Shares of Nykaa fell 7.2% in the last four days, including Thursday. The stock closed today’s session at INR 151.55, down 0.7% compared to the previous close.

Meanwhile, foodtech giant Zomato fell almost 4% to INR 58.95 today on the BSE, while Paytm declined 2% to INR 506.50.

Shares of traveltech startup EaseMyTrip, which have largely remained resilient in the face of all the challenges its tech peers are facing, were also hit in the last two sessions. Shares of EaseMyTrip ended today’s session at INR 51.2, down 3.6% from Wednesday’s close.

It must be noted that the Indian government has sounded alert after four new Covid cases of Omicron subvariant BF.7 were reported in the country. The BF.7 variant is the one responsible for rising Covid cases in China in recent months.
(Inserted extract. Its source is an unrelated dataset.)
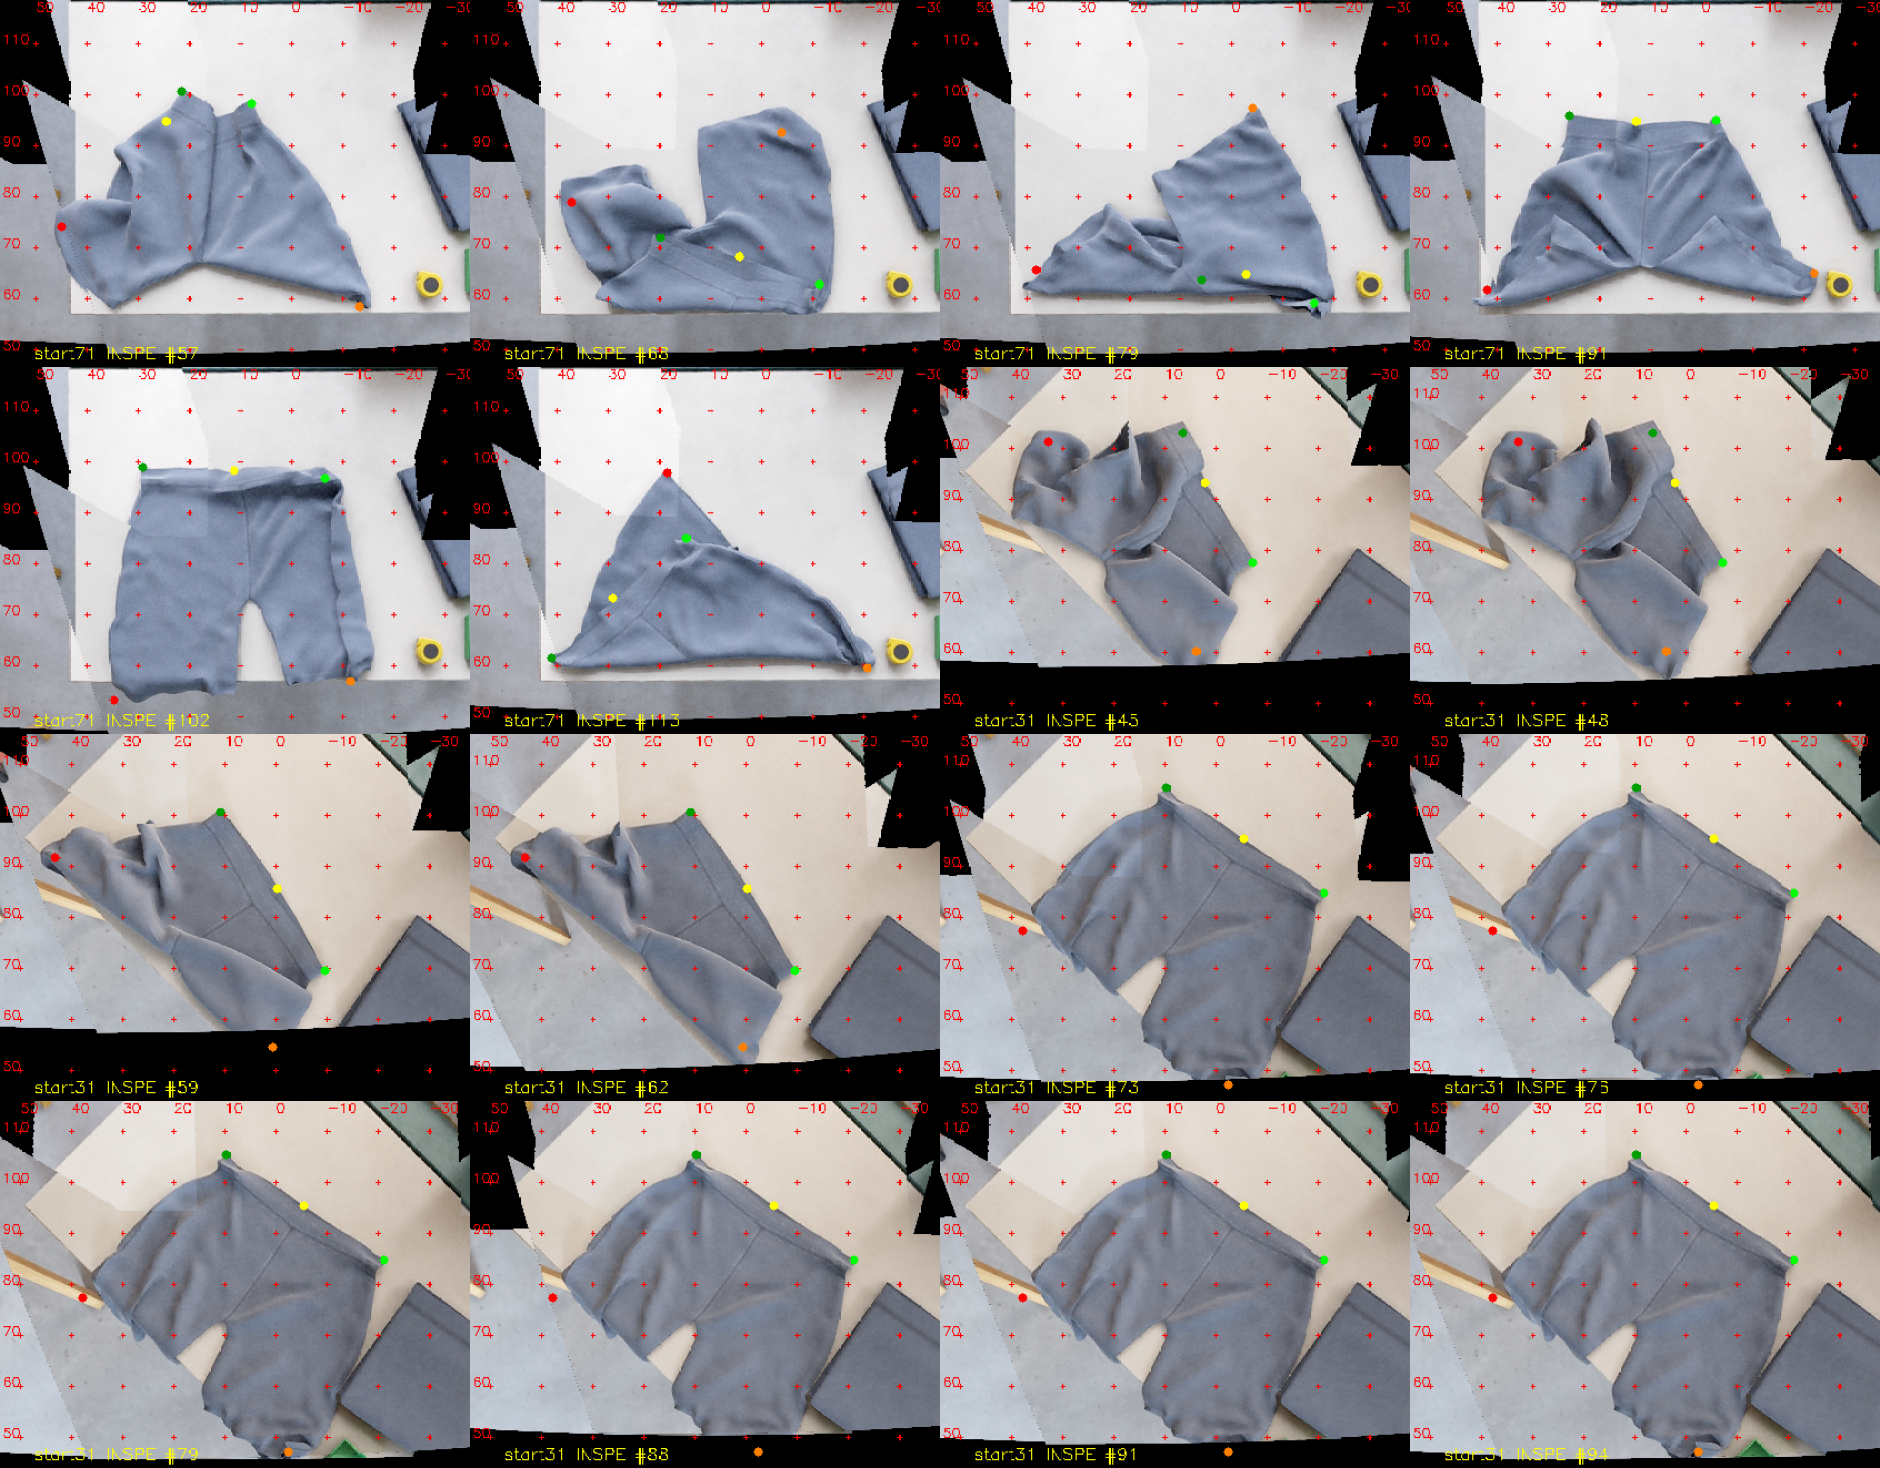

Ahead of the markets opening today, Prashanth Tapse, research analyst and senior VP (Research) at Mehta Equities, said, “…investors need to be careful of the sharp intraday volatility seen in the last few sessions due to growing uncertainty over rising Covid cases in China and recessionary fears in key economies with more interest rate hikes going ahead further adding to the concerns.” 

Tapse also said that other factors like rising oil prices and the dollar gaining strength could dampen market sentiment.

Much in line with the fears, both the benchmark indices Nifty50 and Sensex ended today’s session in the red zone as all the sectors came under pressure, with major selling witnessed in the auto, metals, and realty sectors.

Both Nifty50 and Sensex fell about 0.4% to 18,127.35 and 60,826.22, respectively, on Thursday.

“Market is likely to remain volatile given the uncertain environment and rising Covid cases globally. Even on the domestic front, the government has started taking precautionary measures to control the pandemic at the initial stage. This has led to cautiousness among investors,” said Siddhartha Khemka, head of retail research at Motilal Oswal.

“We advise traders to keep positions light in view of increasing volatility and trade with strict stop loss,” Khemka added.